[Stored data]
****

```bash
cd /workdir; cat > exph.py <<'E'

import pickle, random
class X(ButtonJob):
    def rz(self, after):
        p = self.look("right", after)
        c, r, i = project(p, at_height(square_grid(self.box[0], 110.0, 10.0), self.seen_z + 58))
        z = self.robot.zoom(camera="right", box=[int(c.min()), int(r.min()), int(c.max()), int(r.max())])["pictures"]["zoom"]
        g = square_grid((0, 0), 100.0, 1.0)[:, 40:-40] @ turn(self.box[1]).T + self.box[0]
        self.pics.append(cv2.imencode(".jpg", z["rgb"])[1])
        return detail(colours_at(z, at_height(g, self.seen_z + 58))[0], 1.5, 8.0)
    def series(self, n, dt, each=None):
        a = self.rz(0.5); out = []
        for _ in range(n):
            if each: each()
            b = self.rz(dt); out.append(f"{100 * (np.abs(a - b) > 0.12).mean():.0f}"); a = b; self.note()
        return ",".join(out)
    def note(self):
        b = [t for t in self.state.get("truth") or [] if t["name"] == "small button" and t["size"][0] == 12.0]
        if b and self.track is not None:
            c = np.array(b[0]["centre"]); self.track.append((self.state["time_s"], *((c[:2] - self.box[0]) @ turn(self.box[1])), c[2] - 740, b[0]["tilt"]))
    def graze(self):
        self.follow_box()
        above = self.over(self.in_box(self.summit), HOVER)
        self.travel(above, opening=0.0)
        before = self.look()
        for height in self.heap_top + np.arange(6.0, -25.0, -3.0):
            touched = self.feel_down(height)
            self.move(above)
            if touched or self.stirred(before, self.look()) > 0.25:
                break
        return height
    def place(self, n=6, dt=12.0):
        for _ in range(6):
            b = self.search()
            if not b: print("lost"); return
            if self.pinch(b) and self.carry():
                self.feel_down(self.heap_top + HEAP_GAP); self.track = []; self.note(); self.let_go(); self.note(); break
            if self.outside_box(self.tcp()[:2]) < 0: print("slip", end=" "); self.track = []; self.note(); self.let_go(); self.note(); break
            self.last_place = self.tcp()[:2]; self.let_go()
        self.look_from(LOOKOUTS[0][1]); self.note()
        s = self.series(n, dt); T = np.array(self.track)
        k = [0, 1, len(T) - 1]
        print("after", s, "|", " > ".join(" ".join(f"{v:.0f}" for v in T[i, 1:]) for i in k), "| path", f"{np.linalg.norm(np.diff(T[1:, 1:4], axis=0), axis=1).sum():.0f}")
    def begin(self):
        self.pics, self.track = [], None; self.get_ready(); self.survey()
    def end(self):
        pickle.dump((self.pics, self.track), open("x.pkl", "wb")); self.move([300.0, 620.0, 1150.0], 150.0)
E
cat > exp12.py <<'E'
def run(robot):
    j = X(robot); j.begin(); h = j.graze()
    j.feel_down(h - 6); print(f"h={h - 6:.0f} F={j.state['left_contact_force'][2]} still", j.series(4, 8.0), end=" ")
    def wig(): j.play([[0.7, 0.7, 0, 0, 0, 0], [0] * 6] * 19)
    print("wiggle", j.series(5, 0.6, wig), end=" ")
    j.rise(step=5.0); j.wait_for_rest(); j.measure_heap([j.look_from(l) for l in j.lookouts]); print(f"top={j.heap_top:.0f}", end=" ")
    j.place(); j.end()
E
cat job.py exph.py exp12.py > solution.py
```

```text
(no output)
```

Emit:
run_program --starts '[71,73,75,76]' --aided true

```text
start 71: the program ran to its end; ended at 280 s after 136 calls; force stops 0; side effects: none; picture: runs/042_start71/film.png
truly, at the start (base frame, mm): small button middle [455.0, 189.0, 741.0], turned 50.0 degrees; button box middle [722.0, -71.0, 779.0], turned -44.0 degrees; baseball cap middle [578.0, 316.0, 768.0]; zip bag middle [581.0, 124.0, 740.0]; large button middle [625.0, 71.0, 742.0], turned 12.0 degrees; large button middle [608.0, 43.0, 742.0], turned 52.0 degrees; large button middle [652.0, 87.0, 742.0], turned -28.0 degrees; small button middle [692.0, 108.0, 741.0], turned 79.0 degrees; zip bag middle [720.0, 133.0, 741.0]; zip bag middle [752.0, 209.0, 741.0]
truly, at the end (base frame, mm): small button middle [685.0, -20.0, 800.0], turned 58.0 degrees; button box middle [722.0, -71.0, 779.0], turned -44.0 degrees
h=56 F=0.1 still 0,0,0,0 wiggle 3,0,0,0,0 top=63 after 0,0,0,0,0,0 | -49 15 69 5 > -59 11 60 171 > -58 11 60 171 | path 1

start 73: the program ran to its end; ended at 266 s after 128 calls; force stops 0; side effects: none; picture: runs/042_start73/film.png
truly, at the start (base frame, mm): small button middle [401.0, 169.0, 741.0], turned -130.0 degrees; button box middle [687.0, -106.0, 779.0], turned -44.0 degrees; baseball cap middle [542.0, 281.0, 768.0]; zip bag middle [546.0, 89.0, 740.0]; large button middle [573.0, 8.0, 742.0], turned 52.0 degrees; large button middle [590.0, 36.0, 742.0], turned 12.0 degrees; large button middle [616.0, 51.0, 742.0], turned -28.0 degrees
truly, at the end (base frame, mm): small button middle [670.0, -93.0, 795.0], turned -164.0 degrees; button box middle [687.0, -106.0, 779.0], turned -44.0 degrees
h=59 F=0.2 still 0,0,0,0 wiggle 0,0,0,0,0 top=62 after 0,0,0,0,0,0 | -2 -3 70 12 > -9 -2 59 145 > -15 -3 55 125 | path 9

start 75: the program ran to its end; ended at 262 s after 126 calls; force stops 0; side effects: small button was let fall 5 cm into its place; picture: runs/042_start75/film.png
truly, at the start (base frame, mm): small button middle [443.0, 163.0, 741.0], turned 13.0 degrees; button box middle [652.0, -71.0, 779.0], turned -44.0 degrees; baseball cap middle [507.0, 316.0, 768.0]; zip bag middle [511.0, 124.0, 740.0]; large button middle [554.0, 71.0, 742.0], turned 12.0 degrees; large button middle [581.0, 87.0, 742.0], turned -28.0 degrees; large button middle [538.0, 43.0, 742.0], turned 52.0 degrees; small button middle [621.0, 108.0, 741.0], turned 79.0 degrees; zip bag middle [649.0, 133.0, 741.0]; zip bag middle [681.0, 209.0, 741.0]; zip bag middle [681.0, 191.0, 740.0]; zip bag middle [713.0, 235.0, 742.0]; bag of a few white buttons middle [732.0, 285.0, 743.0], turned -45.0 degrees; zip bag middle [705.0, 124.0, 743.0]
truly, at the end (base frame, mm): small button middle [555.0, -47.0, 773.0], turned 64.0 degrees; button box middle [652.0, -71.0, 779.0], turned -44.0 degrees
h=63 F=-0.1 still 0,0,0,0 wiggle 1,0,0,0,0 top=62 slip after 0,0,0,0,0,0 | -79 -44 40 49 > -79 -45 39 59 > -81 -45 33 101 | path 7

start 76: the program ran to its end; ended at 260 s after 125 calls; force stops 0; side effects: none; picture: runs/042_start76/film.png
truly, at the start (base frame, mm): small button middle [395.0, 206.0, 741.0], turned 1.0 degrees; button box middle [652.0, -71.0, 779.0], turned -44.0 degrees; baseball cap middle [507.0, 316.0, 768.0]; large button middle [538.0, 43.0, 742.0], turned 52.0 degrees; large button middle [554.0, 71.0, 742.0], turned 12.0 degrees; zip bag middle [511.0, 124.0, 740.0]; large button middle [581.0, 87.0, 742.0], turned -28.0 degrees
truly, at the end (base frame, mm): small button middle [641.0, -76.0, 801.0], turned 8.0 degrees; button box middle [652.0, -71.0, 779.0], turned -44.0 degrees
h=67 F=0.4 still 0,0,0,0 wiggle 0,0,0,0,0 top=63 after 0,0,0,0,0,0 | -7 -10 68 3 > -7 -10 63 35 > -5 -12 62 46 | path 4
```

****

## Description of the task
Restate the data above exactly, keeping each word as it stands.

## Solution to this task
```bash
cd /workdir; cat > exph.py <<'E'

import pickle, random
class X(ButtonJob):
    def rz(self, after):
        p = self.look("right", after)
        c, r, i = project(p, at_height(square_grid(self.box[0], 110.0, 10.0), self.seen_z + 58))
        z = self.robot.zoom(camera="right", box=[int(c.min()), int(r.min()), int(c.max()), int(r.max())])["pictures"]["zoom"]
        g = square_grid((0, 0), 100.0, 1.0)[:, 40:-40] @ turn(self.box[1]).T + self.box[0]
        self.pics.append(cv2.imencode(".jpg", z["rgb"])[1])
        return detail(colours_at(z, at_height(g, self.seen_z + 58))[0], 1.5, 8.0)
    def series(self, n, dt, each=None):
        a = self.rz(0.5); out = []
        for _ in range(n):
            if each: each()
            b = self.rz(dt); out.append(f"{100 * (np.abs(a - b) > 0.12).mean():.0f}"); a = b; self.note()
        return ",".join(out)
    def note(self):
        b = [t for t in self.state.get("truth") or [] if t["name"] == "small button" and t["size"][0] == 12.0]
        if b and self.track is not None:
            c = np.array(b[0]["centre"]); self.track.append((self.state["time_s"], *((c[:2] - self.box[0]) @ turn(self.box[1])), c[2] - 740, b[0]["tilt"]))
    def graze(self):
        self.follow_box()
        above = self.over(self.in_box(self.summit), HOVER)
        self.travel(above, opening=0.0)
        before = self.look()
        for height in self.heap_top + np.arange(6.0, -25.0, -3.0):
            touched = self.feel_down(height)
            self.move(above)
            if touched or self.stirred(before, self.look()) > 0.25:
                break
        return height
    def place(self, n=6, dt=12.0):
        for _ in range(6):
            b = self.search()
            if not b: print("lost"); return
            if self.pinch(b) and self.carry():
                self.feel_down(self.heap_top + HEAP_GAP); self.track = []; self.note(); self.let_go(); self.note(); break
            if self.outside_box(self.tcp()[:2]) < 0: print("slip", end=" "); self.track = []; self.note(); self.let_go(); self.note(); break
            self.last_place = self.tcp()[:2]; self.let_go()
        self.look_from(LOOKOUTS[0][1]); self.note()
        s = self.series(n, dt); T = np.array(self.track)
        k = [0, 1, len(T) - 1]
        print("after", s, "|", " > ".join(" ".join(f"{v:.0f}" for v in T[i, 1:]) for i in k), "| path", f"{np.linalg.norm(np.diff(T[1:, 1:4], axis=0), axis=1).sum():.0f}")
    def begin(self):
        self.pics, self.track = [], None; self.get_ready(); self.survey()
    def end(self):
        pickle.dump((self.pics, self.track), open("x.pkl", "wb")); self.move([300.0, 620.0, 1150.0], 150.0)
E
cat > exp12.py <<'E'
def run(robot):
    j = X(robot); j.begin(); h = j.graze()
    j.feel_down(h - 6); print(f"h={h - 6:.0f} F={j.state['left_contact_force'][2]} still", j.series(4, 8.0), end=" ")
    def wig(): j.play([[0.7, 0.7, 0, 0, 0, 0], [0] * 6] * 19)
    print("wiggle", j.series(5, 0.6, wig), end=" ")
    j.rise(step=5.0); j.wait_for_rest(); j.measure_heap([j.look_from(l) for l in j.lookouts]); print(f"top={j.heap_top:.0f}", end=" ")
    j.place(); j.end()
E
cat job.py exph.py exp12.py > solution.py
```

```text
(no output)
```

Emit:
run_program --starts '[71,73,75,76]' --aided true

```text
start 71: the program ran to its end; ended at 280 s after 136 calls; force stops 0; side effects: none; picture: runs/042_start71/film.png
truly, at the start (base frame, mm): small button middle [455.0, 189.0, 741.0], turned 50.0 degrees; button box middle [722.0, -71.0, 779.0], turned -44.0 degrees; baseball cap middle [578.0, 316.0, 768.0]; zip bag middle [581.0, 124.0, 740.0]; large button middle [625.0, 71.0, 742.0], turned 12.0 degrees; large button middle [608.0, 43.0, 742.0], turned 52.0 degrees; large button middle [652.0, 87.0, 742.0], turned -28.0 degrees; small button middle [692.0, 108.0, 741.0], turned 79.0 degrees; zip bag middle [720.0, 133.0, 741.0]; zip bag middle [752.0, 209.0, 741.0]
truly, at the end (base frame, mm): small button middle [685.0, -20.0, 800.0], turned 58.0 degrees; button box middle [722.0, -71.0, 779.0], turned -44.0 degrees
h=56 F=0.1 still 0,0,0,0 wiggle 3,0,0,0,0 top=63 after 0,0,0,0,0,0 | -49 15 69 5 > -59 11 60 171 > -58 11 60 171 | path 1

start 73: the program ran to its end; ended at 266 s after 128 calls; force stops 0; side effects: none; picture: runs/042_start73/film.png
truly, at the start (base frame, mm): small button middle [401.0, 169.0, 741.0], turned -130.0 degrees; button box middle [687.0, -106.0, 779.0], turned -44.0 degrees; baseball cap middle [542.0, 281.0, 768.0]; zip bag middle [546.0, 89.0, 740.0]; large button middle [573.0, 8.0, 742.0], turned 52.0 degrees; large button middle [590.0, 36.0, 742.0], turned 12.0 degrees; large button middle [616.0, 51.0, 742.0], turned -28.0 degrees
truly, at the end (base frame, mm): small button middle [670.0, -93.0, 795.0], turned -164.0 degrees; button box middle [687.0, -106.0, 779.0], turned -44.0 degrees
h=59 F=0.2 still 0,0,0,0 wiggle 0,0,0,0,0 top=62 after 0,0,0,0,0,0 | -2 -3 70 12 > -9 -2 59 145 > -15 -3 55 125 | path 9

start 75: the program ran to its end; ended at 262 s after 126 calls; force stops 0; side effects: small button was let fall 5 cm into its place; picture: runs/042_start75/film.png
truly, at the start (base frame, mm): small button middle [443.0, 163.0, 741.0], turned 13.0 degrees; button box middle [652.0, -71.0, 779.0], turned -44.0 degrees; baseball cap middle [507.0, 316.0, 768.0]; zip bag middle [511.0, 124.0, 740.0]; large button middle [554.0, 71.0, 742.0], turned 12.0 degrees; large button middle [581.0, 87.0, 742.0], turned -28.0 degrees; large button middle [538.0, 43.0, 742.0], turned 52.0 degrees; small button middle [621.0, 108.0, 741.0], turned 79.0 degrees; zip bag middle [649.0, 133.0, 741.0]; zip bag middle [681.0, 209.0, 741.0]; zip bag middle [681.0, 191.0, 740.0]; zip bag middle [713.0, 235.0, 742.0]; bag of a few white buttons middle [732.0, 285.0, 743.0], turned -45.0 degrees; zip bag middle [705.0, 124.0, 743.0]
truly, at the end (base frame, mm): small button middle [555.0, -47.0, 773.0], turned 64.0 degrees; button box middle [652.0, -71.0, 779.0], turned -44.0 degrees
h=63 F=-0.1 still 0,0,0,0 wiggle 1,0,0,0,0 top=62 slip after 0,0,0,0,0,0 | -79 -44 40 49 > -79 -45 39 59 > -81 -45 33 101 | path 7

start 76: the program ran to its end; ended at 260 s after 125 calls; force stops 0; side effects: none; picture: runs/042_start76/film.png
truly, at the start (base frame, mm): small button middle [395.0, 206.0, 741.0], turned 1.0 degrees; button box middle [652.0, -71.0, 779.0], turned -44.0 degrees; baseball cap middle [507.0, 316.0, 768.0]; large button middle [538.0, 43.0, 742.0], turned 52.0 degrees; large button middle [554.0, 71.0, 742.0], turned 12.0 degrees; zip bag middle [511.0, 124.0, 740.0]; large button middle [581.0, 87.0, 742.0], turned -28.0 degrees
truly, at the end (base frame, mm): small button middle [641.0, -76.0, 801.0], turned 8.0 degrees; button box middle [652.0, -71.0, 779.0], turned -44.0 degrees
h=67 F=0.4 still 0,0,0,0 wiggle 0,0,0,0,0 top=63 after 0,0,0,0,0,0 | -7 -10 68 3 > -7 -10 63 35 > -5 -12 62 46 | path 4
```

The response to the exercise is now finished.